Sunday, December 31, 2017

The Good News: It's Only Thirty Degrees Below Zero This Morning In WIlliston; The Bad News: The Wind Chill Could Approach Minus 60 Degrees -- Happy New Year's Eve -- December 31, 2017

This will clearly be the midwest winter story of the year: the Arctic blast that hit the midwest just before the end of 2018. President Trump kept another of his campaign promises: repealing global warming. And he did it in his first year of his presidency, something that presidents have been unable to do since 1994.

A Weather Note For The Granddaughter

By the way, this is interesting. I will have to go back to my journals to see if I can find the date, but while serving in the USAF many decades ago, we were taking a Christmas vacation back to North Dakota. I can't recall if we were flying from California or if we were stationed overseas at the time.

We had a layover, or a connecting flight, out of Sioux Falls.

We boarded at Sioux Falls as schedule, en-route to Fargo.

The plane taxied to the end-of-the-runway and stayed there for several minutes before rolling out. But the plane never rotated, never left the ground. It gradually came to a stop at the end of the runway. We stayed there for several minutes before the plane taxied back to the opposite end of the runway, apparently to try taking off again. After a few minutes at that end, the plane took off; this time successfully reaching cruising altitude.

Once at cruising altitude the pilot came over the public address system and explained the aborted take-off and the successful take-off. On the first roll-out, the needles on the hydraulic gauges showed no hydraulic pressure (which control most of the important in-flight controls: rudder, flaps, etc); so, they aborted the take-off.
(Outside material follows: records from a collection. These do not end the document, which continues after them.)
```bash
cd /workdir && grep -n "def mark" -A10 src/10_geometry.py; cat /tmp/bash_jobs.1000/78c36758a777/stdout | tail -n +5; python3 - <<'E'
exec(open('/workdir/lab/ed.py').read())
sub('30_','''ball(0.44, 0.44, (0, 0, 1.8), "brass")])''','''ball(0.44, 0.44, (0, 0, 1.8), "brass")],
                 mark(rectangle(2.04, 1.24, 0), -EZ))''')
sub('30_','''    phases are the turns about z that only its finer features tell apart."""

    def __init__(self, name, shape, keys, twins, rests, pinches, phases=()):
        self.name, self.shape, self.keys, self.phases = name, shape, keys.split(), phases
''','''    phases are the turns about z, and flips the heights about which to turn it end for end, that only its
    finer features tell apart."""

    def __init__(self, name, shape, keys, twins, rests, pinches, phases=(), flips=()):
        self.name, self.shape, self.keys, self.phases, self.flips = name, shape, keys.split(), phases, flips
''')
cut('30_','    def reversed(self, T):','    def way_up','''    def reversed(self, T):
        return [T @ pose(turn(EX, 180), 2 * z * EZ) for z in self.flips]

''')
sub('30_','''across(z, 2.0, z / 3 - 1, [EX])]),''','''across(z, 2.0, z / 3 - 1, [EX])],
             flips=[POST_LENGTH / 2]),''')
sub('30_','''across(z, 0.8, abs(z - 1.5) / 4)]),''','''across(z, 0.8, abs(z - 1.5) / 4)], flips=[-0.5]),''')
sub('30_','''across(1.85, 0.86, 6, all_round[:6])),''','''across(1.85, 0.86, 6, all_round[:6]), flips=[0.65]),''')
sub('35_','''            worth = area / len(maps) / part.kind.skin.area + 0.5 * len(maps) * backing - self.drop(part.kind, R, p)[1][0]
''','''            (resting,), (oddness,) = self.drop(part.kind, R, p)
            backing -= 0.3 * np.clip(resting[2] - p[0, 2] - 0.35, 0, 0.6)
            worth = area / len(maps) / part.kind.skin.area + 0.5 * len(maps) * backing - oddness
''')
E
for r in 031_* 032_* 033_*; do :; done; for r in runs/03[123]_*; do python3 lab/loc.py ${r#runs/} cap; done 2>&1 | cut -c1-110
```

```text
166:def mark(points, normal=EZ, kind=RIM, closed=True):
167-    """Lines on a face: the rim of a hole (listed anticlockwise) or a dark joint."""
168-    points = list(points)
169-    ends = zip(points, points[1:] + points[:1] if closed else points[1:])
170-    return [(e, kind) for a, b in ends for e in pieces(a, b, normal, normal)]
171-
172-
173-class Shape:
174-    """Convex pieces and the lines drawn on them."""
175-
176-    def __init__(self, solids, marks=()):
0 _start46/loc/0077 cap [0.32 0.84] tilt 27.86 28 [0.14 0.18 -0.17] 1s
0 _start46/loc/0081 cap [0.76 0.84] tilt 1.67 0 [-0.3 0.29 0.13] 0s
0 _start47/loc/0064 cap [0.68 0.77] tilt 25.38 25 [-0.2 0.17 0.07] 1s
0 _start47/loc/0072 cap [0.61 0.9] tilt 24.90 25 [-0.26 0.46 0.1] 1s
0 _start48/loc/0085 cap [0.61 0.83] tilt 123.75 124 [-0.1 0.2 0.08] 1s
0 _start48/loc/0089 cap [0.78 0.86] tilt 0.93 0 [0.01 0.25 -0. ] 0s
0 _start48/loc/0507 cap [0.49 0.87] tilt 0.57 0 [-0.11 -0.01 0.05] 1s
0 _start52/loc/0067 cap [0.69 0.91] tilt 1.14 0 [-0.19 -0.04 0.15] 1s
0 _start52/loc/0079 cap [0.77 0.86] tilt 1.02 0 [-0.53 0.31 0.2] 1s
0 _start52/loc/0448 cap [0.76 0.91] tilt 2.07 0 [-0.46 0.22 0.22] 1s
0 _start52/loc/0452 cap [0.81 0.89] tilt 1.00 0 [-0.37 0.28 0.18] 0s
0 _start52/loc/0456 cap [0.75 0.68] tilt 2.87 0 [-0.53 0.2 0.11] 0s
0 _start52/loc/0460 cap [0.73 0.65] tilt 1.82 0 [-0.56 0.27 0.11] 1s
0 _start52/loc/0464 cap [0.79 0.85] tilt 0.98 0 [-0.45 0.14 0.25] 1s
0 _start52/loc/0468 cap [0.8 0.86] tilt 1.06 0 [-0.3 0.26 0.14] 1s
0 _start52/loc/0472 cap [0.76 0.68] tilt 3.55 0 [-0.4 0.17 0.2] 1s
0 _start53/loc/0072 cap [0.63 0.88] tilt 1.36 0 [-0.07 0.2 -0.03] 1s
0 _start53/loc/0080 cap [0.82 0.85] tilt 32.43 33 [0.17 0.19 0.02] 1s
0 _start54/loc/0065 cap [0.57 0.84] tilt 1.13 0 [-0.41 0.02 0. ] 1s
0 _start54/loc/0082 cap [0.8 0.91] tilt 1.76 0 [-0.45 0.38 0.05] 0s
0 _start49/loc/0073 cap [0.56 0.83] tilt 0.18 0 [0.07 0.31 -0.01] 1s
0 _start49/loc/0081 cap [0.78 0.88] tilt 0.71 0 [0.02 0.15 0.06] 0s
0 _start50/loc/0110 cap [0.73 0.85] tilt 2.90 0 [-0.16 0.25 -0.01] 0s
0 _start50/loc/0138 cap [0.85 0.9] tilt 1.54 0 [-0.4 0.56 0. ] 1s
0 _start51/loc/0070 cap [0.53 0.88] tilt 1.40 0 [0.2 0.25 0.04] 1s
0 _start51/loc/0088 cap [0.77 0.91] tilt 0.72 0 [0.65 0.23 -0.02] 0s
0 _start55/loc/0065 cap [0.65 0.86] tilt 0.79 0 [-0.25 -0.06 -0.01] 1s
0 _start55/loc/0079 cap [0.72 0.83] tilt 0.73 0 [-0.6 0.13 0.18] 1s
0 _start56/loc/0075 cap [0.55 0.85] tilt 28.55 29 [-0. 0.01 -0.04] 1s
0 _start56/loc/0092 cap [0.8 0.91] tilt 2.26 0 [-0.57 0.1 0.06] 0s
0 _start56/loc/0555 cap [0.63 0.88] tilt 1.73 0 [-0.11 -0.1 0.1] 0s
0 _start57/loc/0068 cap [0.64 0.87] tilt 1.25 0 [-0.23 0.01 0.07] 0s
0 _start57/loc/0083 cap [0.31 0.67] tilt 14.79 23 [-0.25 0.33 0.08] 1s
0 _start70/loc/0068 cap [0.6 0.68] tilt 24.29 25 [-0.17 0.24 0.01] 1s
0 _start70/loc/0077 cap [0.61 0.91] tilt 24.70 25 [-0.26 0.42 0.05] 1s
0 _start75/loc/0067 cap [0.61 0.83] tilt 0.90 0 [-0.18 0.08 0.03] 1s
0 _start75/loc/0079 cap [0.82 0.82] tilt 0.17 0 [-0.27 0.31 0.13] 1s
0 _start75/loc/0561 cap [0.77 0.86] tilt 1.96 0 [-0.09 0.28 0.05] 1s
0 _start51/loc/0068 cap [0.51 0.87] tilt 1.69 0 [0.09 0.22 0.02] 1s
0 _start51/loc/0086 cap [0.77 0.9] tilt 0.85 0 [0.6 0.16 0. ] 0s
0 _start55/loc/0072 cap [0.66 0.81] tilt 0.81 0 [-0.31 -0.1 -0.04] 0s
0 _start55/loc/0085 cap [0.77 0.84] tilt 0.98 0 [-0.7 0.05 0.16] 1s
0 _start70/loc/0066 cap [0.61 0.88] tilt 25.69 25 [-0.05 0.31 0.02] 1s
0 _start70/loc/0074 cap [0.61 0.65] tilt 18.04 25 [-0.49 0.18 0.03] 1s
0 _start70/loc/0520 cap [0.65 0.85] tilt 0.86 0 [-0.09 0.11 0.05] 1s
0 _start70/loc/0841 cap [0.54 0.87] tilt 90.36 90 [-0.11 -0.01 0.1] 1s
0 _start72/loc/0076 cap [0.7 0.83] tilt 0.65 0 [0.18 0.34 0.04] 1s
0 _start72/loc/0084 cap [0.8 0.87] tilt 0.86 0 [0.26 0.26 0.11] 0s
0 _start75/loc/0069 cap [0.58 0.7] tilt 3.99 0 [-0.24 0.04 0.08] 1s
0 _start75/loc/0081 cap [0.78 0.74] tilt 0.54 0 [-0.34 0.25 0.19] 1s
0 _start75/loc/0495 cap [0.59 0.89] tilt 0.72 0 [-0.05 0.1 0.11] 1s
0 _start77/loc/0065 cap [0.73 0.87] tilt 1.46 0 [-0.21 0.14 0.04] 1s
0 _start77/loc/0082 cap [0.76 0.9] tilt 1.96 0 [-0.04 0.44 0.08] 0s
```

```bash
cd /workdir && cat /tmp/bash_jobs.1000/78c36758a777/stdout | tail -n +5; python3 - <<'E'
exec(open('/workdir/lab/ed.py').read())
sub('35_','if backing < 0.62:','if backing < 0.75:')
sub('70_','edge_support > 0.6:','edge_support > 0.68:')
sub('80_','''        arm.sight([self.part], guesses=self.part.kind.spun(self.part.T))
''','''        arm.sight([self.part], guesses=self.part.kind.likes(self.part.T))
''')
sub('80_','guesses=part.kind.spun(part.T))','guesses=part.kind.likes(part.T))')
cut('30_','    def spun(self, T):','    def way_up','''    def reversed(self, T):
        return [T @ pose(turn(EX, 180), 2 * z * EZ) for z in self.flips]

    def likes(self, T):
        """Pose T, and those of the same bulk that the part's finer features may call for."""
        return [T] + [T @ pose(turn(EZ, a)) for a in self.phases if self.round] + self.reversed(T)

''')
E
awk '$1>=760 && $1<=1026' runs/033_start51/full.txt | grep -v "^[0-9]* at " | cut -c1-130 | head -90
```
While trying to figure out what was wrong, they were told it was 40 degrees below zero in Sioux Falls and most likely the needles were simply frozen, and most likely the hydraulic systems were working just fine. (At altitude it is normally similarly cold 24/7 year-round.)

The pilot thought that was most likely and decided to try it again. After all, what's the worse thing that could happen? LOL.

But we made it to cruising altitude.

About halfway to Fargo, the pilot came back on the PA system and told us we would be returning to Sioux Falls. The runway at Fargo had closed. The temperature at Fargo was minus 60 degrees. But that was not the problem. The crosswinds were the problem. Crosswinds were too strong for planes to land.

So, we spent the night at a Holiday Inn in Sioux Falls where our two daughters had a great evening swimming in the heated in-door swimming pool.

[I can't recall for sure. I've told that story many times, but now I wonder if the temperature in Fargo was minus 60 degrees or whether that was the wind chill. I really don't know, but I've always thought it was 60 degrees below zero real temperature. I'll have to find my journal entry and see if I can find the newspaper clipping. I know I kept a clipping of the weather report that day; it made headline news that day. Later: looking at the record lows for Fargo, it appears that the "minus 60" was a wind chill temperature.]

If the spirit moves me, I will tell you about another weather-related flight in North Dakota some years ago. It's even more incredible in some respects.